La rafle des enfants d’Izieu (1944) sous le commandement de Klaus Barbie

22 avr 2010 - 18:30

Café le Parisien / 49, rue Noël Ballay / Chartres

Partenariat avec le Cercil

Intervenant : Pierre Jérôme BISCARAT, historien, service pédagogique de la Maison d’Izieu, mémorial des enfants juifs exterminés.

Le 6 avril 1944, la Gestapo de Lyon, sous le commandement de Klaus Barbie, a arrêté dans la Maison d’Izieu 44 enfants qui y avaient trouvé refuge et leurs sept éducateurs. Parmi les personnes présentes, seul un adolescent a pu s’échapper. 42 des enfants et cinq adultes ont été gazés dans le camp d’extermination d’Auschwitz-Birkenau. Deux adolescents et le directeur de la Maison ont été fusillés en Estonie. Des sept éducateurs, une seule personne revint d’Auschwitz.

Après la guerre, parfois de manière inégale, la mémoire de cette tragédie fut portée à bout de bras par des gens admirables : survivants, familles des survivants, témoins, journalistes, avocats, magistrats, artistes, universitaires, hommes politiques. Grâce à l’action de Serge et Beate Klarsfeld, Klaus Barbie, responsable de la rafle, chef de la Gestapo de Lyon, est jugé à Lyon en 1987. Il est condamné à la réclusion à perpétuité pour crime contre l’humanité. Il meurt en prison en 1991. Sept ans plus tard, le 24 avril 1994, un Mémorial est inauguré à Izieu par le président François Mitterrand. Cette tragédie devient un symbole auquel la République rend hommage.

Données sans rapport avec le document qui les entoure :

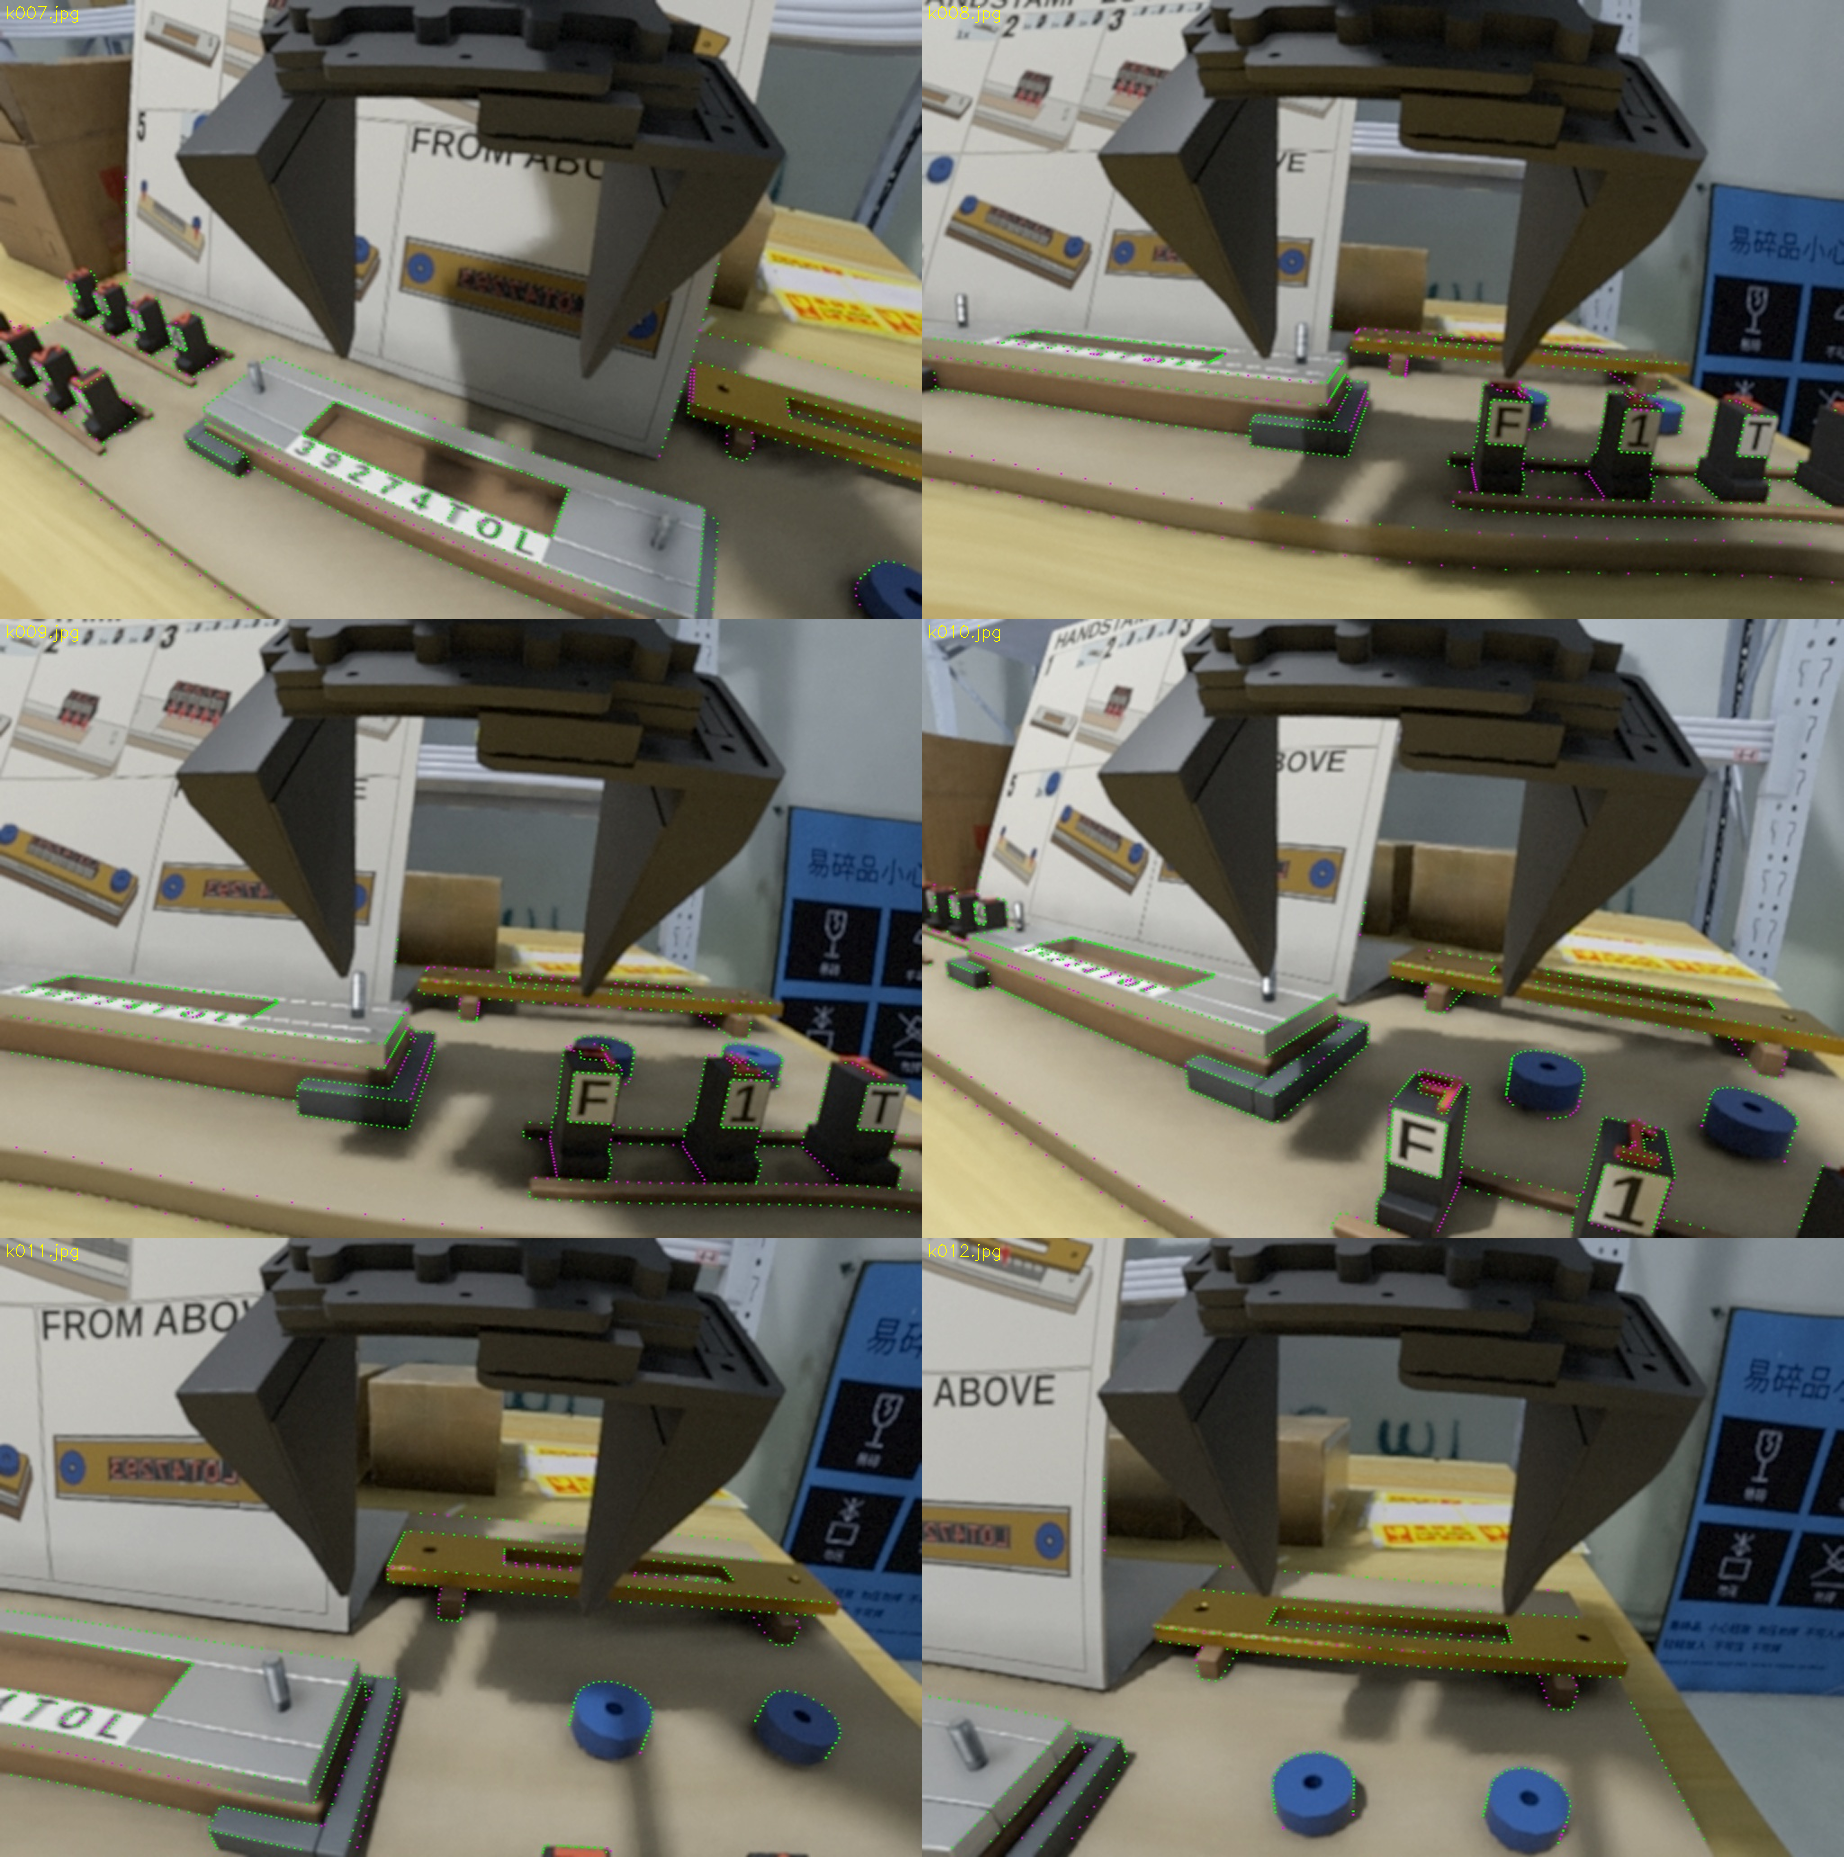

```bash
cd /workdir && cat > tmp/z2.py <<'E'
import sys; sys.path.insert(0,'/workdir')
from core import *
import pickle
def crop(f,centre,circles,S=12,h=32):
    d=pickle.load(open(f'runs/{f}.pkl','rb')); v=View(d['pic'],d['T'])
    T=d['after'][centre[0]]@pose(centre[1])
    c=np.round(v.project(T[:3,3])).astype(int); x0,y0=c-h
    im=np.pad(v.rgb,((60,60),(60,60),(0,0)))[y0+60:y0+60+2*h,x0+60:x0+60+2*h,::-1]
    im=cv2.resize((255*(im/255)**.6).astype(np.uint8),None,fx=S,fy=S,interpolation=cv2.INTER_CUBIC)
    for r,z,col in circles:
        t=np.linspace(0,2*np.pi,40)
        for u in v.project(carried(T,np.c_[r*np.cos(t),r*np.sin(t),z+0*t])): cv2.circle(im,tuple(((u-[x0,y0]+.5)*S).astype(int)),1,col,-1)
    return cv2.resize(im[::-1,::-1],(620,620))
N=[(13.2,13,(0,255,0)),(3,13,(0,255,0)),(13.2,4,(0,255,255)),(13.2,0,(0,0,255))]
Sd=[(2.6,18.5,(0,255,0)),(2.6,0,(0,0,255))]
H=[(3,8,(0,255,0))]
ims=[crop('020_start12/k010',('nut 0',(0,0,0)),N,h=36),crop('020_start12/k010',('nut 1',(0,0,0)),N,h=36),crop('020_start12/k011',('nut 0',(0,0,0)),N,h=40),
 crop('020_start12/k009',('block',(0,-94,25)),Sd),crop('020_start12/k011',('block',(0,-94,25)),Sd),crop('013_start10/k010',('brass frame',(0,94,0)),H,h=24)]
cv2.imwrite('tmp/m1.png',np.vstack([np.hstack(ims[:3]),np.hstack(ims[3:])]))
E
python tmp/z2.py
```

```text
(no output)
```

L’écriture de l’histoire d’Izieu s’appuie en grande partie sur les travaux de Serge Klarsfeld qui publie le premier livre sur le sujet en 1984, Les enfants d’Izieu, une tragédie juive. En 1997, il édite un recueil de documents, Georgy. Un des 44 enfants de la Maison d’Izieu. Ce travail fondateur est complété, en 1994, par l’étude du journaliste Richard Schittly, Izieu, l’innocence assassinée. Contribution à la mémoire des enfants d’Izieu raflés le 6 avril 1944. À cette approche historique, il faut ajouter les témoignages de Sabine Zlatin, Mémoires de la « Dame d’Izieu », et celui de Pierre-Marcel Wiltzer, Sous les feux croisés. Paroles de Préfet. En 2002, la Maison d’Izieu a réuni puis interviewé quinze « anciens de la colonie ».

Ces témoignages ont été croisés avec les sources écrites : documents officiels, correspondances, journaux. Elles sont reparties principalement en plusieurs fonds : Archives départementales de l’Ain, de l’Hérault et des Pyrénées-orientales, dossiers judiciaires des procès Lucien Bourdon et Klaus Barbie, collection Sabine Zlatin déposée à la Bibliothèque nationale de France, fonds propres de la Maison d’Izieu, archives du Centre de Documentation juive contemporaine/Mémorial de la Shoah, documents et photographies conservés ou récoltés par des particuliers.

La tragédie d’Izieu revêt une valeur exemplaire, celle du destin tragique de familles juives européennes. Raconter cette histoire, c’est porter un regard frontal sur l’Europe des années noires : les pogroms à l’Est, l’acharnement antisémite des nazis, la collaboration meurtrière de Vichy et la responsabilité de la France dans la « Solution finale », le mécanisme froid et implacable de l’extermination.

À l’heure des débats sur la transmission de la Shoah et sur les enjeux de mémoire, cet ouvrage, destiné à un large public, propose de retracer, à partir de documents précis et souvent inédits, l’une des pages les plus sombres de notre histoire commune.

Bibliographie indicative :

Pierre-Jérôme Biscarat, Dans la tourmente de la Shoah. Les enfants d’Izieu, Michel Lafon, Paris, 2008, 300 p.

Pierre-Jérôme Biscarat, Les enfants d’Izieu, 6 avril 1944 : un crime contre l’humanité. Collection « les Patrimoines, Éd. Le Dauphiné Libéré, 2003. 51 p.

Serge Klarsfeld, Les enfants d’Izieu, une tragédie juive, Association « Les Fils et Filles des Déportés Juifs de France », Paris, 1984, 128 p.

Richard Schittly, Izieu, l’innocence assassinée. Contribution à la mémoire des enfants juifs raflés le 6 avril 1994, préface de Sabine Zeitoun, Editions Comp’Act, Chambéry, avril 1994, 168 p.